Abstract

This study examined people’s discrimination of identical and mirror-reflected pairs of abstract three-dimensional objects like those used by Shepard and Metzler (1971). In contrast to previous research, the axis of the orientation difference (OD) between a pair of objects was quite unconstrained by experimental design. Each stimulus pair differed in orientation by an angle of rotation up to 180° about one of 13 disparate axes. The axis of OD was randomly ordered across trials. Subjects reported attempting to imagine one object at the orientation of the other and then comparing their shapes. Reaction time (RT) depended on the extent of OD, confirming earlier results. However, RT also depended on the axis or plane of OD between a stimulus pair. Slopes for RT-OD functions for trials with identical objects varied by a factor of 3 for different axes. The rank order of functions from steepest to slightest slope was: (1) axes not in any principal plane of the observer’s visual reference frame, (2) frontal diagonal axes, (3) horizontal diagonal axes, (4) the line-of-sight axis, (5) midsagittal diagonal axes, (6) the vertical axis, and (7) the horizontal axis perpendicular to the line of sight.

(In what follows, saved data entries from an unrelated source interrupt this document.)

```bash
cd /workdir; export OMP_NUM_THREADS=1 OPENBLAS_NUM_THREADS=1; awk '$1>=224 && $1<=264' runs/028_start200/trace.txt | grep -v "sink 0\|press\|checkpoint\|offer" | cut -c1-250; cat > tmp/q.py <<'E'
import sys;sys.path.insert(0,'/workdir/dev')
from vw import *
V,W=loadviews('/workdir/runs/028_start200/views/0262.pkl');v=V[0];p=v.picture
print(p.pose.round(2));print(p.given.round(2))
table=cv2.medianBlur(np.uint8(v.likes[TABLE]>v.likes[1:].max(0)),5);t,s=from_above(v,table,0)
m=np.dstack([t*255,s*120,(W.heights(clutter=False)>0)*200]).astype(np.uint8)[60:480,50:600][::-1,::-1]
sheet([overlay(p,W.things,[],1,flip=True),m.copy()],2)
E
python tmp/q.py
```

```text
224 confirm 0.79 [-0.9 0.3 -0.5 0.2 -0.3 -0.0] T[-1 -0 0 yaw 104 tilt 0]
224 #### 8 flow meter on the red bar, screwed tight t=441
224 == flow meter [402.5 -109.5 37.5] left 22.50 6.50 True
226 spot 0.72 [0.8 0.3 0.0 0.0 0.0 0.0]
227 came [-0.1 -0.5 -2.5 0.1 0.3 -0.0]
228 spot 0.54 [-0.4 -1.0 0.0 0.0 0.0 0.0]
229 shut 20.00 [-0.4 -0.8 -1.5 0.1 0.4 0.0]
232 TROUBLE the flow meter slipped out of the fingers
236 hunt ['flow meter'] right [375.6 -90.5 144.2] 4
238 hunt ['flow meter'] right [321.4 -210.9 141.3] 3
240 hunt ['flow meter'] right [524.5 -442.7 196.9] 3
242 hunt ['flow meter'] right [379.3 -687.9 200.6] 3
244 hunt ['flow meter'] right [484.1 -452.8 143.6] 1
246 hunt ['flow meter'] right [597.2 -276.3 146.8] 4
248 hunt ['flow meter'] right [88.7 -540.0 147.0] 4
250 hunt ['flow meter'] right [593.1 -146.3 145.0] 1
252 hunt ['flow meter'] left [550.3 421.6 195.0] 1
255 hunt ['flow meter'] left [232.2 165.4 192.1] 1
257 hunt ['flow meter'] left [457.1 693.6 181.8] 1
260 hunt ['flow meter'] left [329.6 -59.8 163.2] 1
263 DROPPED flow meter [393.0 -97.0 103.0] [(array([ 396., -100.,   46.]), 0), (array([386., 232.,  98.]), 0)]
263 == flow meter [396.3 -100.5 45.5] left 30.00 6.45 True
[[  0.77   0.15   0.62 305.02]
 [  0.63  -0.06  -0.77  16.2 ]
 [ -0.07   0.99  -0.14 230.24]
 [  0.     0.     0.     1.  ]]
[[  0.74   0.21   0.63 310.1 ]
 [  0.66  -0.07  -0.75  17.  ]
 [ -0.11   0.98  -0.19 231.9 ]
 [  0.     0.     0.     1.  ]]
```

There was no difference in performance between subjects achieving high scores on pretests of spatial ability and those achieving moderate scores. The variation in slopes is likely due to variation in rate, path length, and/or initiation time of imagined reorientations. Various geometrical procedures could underlie the imagined spatial transformations used in the task. RT patterns are much more consistent with the class of procedures producing paths of relatively efficient length than the class of inefficient procedures, such as that using rotations through Euler angles.